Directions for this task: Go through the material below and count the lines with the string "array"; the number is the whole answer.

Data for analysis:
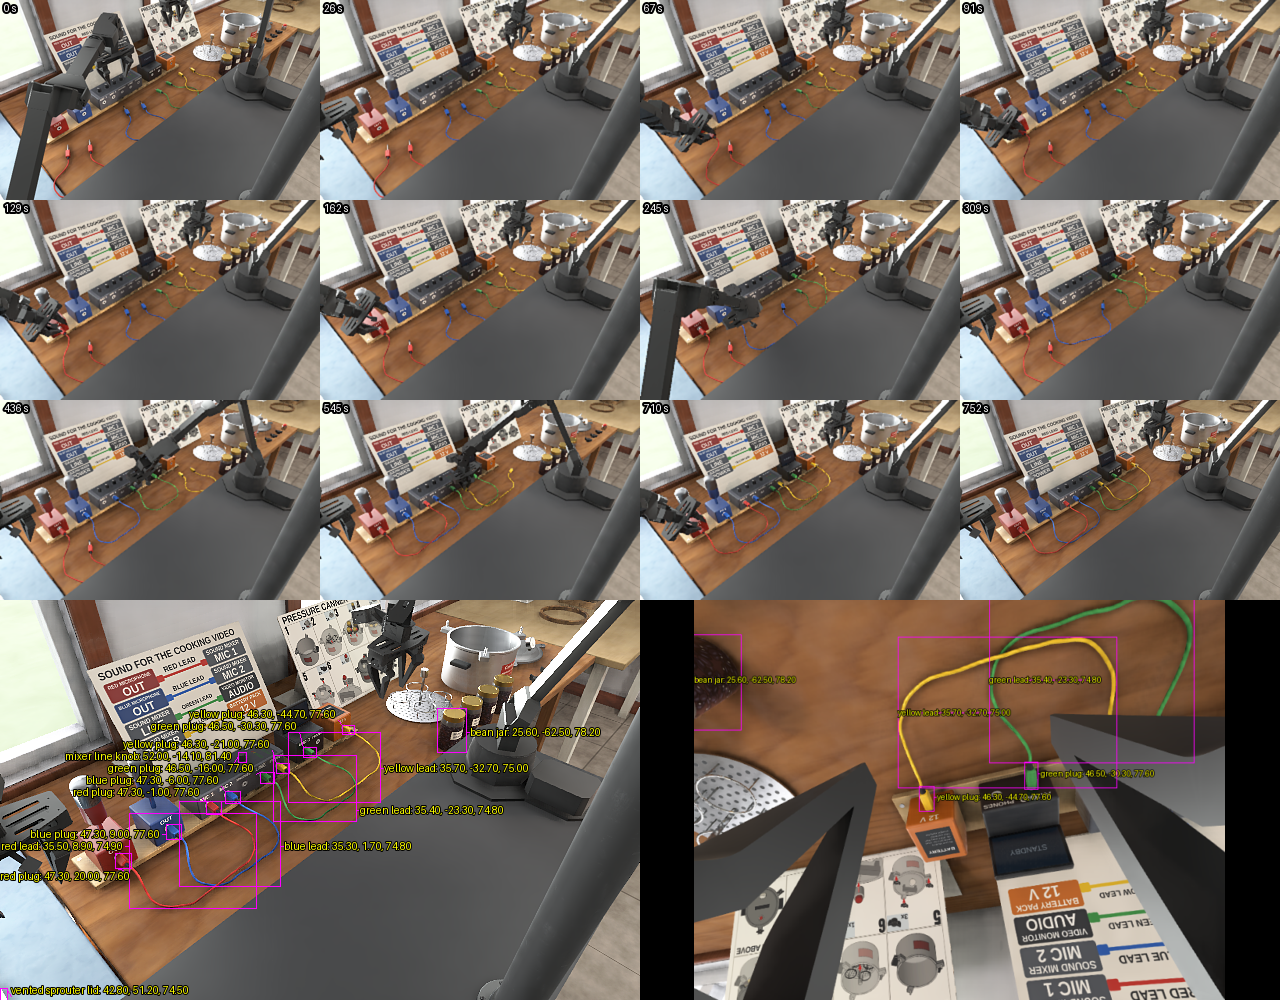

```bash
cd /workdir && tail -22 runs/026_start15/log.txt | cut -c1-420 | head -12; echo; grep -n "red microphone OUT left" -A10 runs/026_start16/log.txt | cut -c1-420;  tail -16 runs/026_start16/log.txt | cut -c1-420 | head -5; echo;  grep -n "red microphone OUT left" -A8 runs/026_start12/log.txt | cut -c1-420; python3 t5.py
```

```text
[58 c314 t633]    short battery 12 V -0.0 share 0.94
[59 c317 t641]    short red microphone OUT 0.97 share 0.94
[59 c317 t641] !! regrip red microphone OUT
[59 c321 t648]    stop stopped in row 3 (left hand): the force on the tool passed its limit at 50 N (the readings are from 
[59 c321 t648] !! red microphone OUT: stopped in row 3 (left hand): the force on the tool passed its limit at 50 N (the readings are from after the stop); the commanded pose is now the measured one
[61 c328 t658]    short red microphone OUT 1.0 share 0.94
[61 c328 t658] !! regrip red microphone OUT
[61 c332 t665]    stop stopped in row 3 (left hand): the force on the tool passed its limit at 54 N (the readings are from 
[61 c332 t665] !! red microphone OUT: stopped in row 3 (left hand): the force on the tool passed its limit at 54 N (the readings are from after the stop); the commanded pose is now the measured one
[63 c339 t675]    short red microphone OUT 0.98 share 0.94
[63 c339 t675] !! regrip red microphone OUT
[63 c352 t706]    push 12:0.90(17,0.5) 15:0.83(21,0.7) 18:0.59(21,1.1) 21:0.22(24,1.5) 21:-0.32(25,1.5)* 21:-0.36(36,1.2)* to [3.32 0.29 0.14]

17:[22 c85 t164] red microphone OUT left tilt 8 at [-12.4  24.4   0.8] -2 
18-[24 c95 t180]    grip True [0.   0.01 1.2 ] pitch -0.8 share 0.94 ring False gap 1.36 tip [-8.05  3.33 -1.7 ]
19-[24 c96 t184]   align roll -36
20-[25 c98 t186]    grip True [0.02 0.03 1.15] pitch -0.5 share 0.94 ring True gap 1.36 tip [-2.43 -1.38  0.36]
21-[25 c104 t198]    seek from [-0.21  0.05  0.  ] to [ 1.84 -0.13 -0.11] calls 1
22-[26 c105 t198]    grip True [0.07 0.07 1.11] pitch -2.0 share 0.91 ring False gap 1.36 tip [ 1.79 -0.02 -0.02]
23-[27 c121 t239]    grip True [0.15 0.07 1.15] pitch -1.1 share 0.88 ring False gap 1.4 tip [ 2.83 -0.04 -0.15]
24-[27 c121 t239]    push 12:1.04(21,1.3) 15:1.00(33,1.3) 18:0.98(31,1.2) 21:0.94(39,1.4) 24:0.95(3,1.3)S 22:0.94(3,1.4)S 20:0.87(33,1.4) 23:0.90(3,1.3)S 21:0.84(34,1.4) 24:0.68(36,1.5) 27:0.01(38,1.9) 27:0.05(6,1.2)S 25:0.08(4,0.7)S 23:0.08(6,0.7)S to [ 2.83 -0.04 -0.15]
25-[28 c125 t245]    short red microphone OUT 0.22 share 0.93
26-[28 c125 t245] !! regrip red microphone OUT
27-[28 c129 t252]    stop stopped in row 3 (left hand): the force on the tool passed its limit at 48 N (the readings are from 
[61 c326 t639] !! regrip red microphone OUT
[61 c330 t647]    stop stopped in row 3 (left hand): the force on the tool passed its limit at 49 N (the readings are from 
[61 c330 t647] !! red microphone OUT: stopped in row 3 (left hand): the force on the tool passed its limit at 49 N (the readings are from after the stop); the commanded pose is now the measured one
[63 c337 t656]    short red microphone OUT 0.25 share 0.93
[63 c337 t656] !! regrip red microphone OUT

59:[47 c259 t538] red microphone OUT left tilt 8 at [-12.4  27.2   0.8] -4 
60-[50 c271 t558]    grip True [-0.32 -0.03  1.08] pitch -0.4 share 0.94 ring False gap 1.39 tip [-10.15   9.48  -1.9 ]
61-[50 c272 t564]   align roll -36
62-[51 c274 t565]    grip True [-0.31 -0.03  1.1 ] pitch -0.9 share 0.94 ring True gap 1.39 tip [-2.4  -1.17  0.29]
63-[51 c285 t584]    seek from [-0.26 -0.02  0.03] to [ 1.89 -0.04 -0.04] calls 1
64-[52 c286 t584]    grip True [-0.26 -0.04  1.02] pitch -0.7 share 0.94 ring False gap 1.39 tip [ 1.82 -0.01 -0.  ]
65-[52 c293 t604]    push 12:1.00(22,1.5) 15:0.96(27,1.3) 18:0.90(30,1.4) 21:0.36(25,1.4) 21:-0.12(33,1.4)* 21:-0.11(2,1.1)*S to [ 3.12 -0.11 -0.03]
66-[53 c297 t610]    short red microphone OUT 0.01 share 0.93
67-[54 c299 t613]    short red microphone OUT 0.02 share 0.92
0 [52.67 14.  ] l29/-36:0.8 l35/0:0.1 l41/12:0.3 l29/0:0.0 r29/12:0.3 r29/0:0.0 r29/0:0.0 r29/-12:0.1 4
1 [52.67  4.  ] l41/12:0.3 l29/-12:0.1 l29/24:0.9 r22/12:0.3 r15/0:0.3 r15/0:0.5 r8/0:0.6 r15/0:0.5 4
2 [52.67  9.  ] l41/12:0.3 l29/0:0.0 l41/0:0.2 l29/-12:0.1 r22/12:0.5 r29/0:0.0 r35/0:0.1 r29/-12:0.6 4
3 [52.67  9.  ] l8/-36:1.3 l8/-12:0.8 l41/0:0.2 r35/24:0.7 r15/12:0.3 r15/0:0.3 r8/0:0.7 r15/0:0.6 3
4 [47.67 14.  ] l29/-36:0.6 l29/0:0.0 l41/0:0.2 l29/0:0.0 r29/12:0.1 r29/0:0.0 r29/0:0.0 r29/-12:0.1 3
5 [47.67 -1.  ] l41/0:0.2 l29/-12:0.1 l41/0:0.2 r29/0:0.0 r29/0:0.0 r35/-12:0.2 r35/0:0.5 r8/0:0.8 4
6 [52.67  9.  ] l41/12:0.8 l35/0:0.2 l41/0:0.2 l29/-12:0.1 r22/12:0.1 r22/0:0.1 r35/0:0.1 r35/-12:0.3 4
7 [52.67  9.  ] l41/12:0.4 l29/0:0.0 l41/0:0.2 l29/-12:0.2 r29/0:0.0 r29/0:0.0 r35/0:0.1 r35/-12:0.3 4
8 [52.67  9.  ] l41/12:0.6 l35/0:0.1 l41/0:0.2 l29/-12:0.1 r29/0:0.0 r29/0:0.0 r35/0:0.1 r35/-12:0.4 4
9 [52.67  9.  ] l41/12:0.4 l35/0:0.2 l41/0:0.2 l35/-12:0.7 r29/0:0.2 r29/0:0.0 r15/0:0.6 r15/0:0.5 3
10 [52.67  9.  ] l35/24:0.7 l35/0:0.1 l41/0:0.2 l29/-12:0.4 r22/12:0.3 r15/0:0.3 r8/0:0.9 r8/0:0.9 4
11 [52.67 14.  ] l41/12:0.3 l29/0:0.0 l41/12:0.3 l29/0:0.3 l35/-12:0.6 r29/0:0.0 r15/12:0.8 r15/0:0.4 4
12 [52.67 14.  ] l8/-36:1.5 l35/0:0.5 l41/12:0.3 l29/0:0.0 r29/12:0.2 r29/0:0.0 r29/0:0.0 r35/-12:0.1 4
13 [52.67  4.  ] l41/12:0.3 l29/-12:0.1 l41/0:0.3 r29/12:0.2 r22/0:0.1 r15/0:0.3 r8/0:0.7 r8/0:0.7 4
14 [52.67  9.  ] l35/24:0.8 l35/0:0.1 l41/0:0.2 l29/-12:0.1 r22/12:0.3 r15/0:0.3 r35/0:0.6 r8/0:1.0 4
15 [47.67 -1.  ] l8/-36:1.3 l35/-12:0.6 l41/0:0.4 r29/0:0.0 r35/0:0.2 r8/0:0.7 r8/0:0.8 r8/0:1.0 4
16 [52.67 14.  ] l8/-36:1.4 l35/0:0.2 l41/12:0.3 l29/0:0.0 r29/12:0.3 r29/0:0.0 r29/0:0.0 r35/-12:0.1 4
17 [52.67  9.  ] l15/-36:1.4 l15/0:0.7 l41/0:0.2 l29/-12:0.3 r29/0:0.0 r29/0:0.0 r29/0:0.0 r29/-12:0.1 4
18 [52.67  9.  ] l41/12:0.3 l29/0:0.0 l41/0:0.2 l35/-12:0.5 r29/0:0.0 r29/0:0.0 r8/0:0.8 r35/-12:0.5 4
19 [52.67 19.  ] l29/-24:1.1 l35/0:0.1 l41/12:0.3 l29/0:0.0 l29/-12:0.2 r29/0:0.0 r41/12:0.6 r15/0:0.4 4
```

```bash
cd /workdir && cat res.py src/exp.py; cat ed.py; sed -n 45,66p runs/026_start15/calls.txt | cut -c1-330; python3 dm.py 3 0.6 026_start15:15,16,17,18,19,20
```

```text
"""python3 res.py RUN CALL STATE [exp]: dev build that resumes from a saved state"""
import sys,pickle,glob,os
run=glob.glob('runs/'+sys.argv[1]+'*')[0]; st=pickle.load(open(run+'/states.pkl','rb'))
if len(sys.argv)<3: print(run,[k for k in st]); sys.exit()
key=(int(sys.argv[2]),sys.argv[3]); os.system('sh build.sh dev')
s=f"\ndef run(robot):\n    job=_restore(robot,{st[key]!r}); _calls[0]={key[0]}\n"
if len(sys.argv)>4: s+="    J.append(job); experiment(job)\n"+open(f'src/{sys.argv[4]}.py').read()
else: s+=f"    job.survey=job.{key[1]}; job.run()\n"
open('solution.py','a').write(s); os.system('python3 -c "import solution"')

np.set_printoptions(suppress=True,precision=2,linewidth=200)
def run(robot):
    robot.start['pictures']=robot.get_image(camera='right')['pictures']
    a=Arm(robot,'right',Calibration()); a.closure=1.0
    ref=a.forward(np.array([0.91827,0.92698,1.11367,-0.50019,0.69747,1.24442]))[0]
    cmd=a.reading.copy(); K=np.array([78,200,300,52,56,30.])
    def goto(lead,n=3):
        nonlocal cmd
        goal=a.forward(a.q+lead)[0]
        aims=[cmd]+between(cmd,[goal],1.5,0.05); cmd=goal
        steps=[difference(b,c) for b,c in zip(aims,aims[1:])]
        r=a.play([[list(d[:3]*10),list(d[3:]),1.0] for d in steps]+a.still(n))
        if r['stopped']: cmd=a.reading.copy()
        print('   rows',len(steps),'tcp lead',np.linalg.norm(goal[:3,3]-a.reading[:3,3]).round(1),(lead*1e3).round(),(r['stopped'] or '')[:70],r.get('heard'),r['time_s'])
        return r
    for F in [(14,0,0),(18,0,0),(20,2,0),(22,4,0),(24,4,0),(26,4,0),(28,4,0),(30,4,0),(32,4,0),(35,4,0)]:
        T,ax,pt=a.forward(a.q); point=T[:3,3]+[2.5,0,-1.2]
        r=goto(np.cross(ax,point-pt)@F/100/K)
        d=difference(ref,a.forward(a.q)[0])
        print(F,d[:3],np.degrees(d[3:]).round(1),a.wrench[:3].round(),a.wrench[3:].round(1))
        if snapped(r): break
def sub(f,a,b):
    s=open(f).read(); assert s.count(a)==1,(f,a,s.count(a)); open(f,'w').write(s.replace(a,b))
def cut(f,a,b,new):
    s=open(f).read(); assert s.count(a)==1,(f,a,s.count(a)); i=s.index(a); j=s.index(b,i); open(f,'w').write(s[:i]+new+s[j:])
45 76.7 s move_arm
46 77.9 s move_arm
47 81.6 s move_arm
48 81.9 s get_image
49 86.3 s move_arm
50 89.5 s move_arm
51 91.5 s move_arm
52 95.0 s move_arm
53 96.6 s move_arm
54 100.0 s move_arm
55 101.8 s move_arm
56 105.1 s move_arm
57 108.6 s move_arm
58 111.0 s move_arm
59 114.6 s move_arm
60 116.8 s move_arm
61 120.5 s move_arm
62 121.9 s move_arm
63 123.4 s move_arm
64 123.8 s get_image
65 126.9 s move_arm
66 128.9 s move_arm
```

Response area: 2